Karacasu’ daydım.
Günün erinde belediyenin “konuk evi”nden çıktım.
Gazetemi aldım.
Bir çorbacının ana yola bakan açık yerindeki masalardan birine oturdum.
Çok geçmedi 7-8 yaşlarında bir kız çocuğu geldi babasıyla.

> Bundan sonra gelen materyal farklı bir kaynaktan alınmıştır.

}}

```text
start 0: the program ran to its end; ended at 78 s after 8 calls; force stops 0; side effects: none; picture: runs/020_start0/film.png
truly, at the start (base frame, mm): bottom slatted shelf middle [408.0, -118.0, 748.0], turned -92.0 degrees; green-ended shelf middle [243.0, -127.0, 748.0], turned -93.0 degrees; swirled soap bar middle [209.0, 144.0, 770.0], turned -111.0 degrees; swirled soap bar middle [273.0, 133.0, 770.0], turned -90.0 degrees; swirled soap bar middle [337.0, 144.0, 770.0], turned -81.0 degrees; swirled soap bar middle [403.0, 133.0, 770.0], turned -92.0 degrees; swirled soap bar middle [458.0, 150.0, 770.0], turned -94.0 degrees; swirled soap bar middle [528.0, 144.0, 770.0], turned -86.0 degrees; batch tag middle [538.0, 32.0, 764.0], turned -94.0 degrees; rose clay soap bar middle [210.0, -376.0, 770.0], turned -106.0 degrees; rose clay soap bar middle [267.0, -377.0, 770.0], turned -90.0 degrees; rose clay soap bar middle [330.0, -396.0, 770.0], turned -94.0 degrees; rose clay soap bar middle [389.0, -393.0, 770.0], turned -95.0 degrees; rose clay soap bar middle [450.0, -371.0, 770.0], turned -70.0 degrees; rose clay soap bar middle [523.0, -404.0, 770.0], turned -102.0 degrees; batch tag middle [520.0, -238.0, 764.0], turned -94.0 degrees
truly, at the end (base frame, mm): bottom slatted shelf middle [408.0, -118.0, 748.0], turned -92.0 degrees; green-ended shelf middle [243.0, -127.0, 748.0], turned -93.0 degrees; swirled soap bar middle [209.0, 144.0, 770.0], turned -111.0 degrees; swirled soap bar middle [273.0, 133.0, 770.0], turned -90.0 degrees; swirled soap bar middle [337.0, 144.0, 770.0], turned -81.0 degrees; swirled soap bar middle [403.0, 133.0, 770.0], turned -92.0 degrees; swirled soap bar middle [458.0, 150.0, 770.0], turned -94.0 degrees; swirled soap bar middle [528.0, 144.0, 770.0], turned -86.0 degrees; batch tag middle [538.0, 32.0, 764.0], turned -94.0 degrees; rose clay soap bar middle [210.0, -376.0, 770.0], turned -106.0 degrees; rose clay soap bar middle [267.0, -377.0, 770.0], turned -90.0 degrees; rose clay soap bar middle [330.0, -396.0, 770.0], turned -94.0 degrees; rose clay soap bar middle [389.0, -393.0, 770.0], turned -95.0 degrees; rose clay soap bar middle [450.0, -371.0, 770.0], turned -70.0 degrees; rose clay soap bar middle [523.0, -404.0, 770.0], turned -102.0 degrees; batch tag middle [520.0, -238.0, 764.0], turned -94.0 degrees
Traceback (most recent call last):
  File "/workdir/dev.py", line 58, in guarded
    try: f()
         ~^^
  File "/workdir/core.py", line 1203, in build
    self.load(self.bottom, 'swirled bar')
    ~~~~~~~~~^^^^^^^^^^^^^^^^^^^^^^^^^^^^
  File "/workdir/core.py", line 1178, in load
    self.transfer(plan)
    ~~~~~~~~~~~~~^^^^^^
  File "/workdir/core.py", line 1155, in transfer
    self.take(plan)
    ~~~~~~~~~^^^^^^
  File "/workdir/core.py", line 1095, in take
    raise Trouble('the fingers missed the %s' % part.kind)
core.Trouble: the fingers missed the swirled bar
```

Saçları düzgün taranmış, kurdeleli…
Çantası sırtında…
Babası öptü, kokladı, okşadı.
“İyi dersler!”
Dedi.
Çorbacıya girdi. Orada çalışıyordu.
Yavrusu yürüdü gitti…
İçimde bir duygu seli…
Böyledir bizim buralar… Dişinden tırnağından artırır, yavrusunu okutur…
Çayımı içtim.
“Borcum?​”
“Ne verirsen”
dedi.
Anladım ki aslında çay vermiyorlardı, çorbacıydı orası. Bana günün erinde olumsuz yanıt vermek istememişti. Kendi çayından vermişti…
Ne denirdi ki?
Araç geldi, beni “Meslek Yüksek Okulu” na götürdü.
Öğrencilere konuşacaktım.
Konuşmamı yazmıştım ama onu bir yana bıraktım.
Önce küçük kızı, babasını anlattım onlara…
Onlar da evlerinden uzaktaydılar.
Onlar da ÜRETEREK öğreniyorlardı…
Azıcık Köy Enstitülerini, azıcık Eğitim Devrimimizi, azıcık Cumhuriyetimizi anlattım onlara. Gözlerine baka baka…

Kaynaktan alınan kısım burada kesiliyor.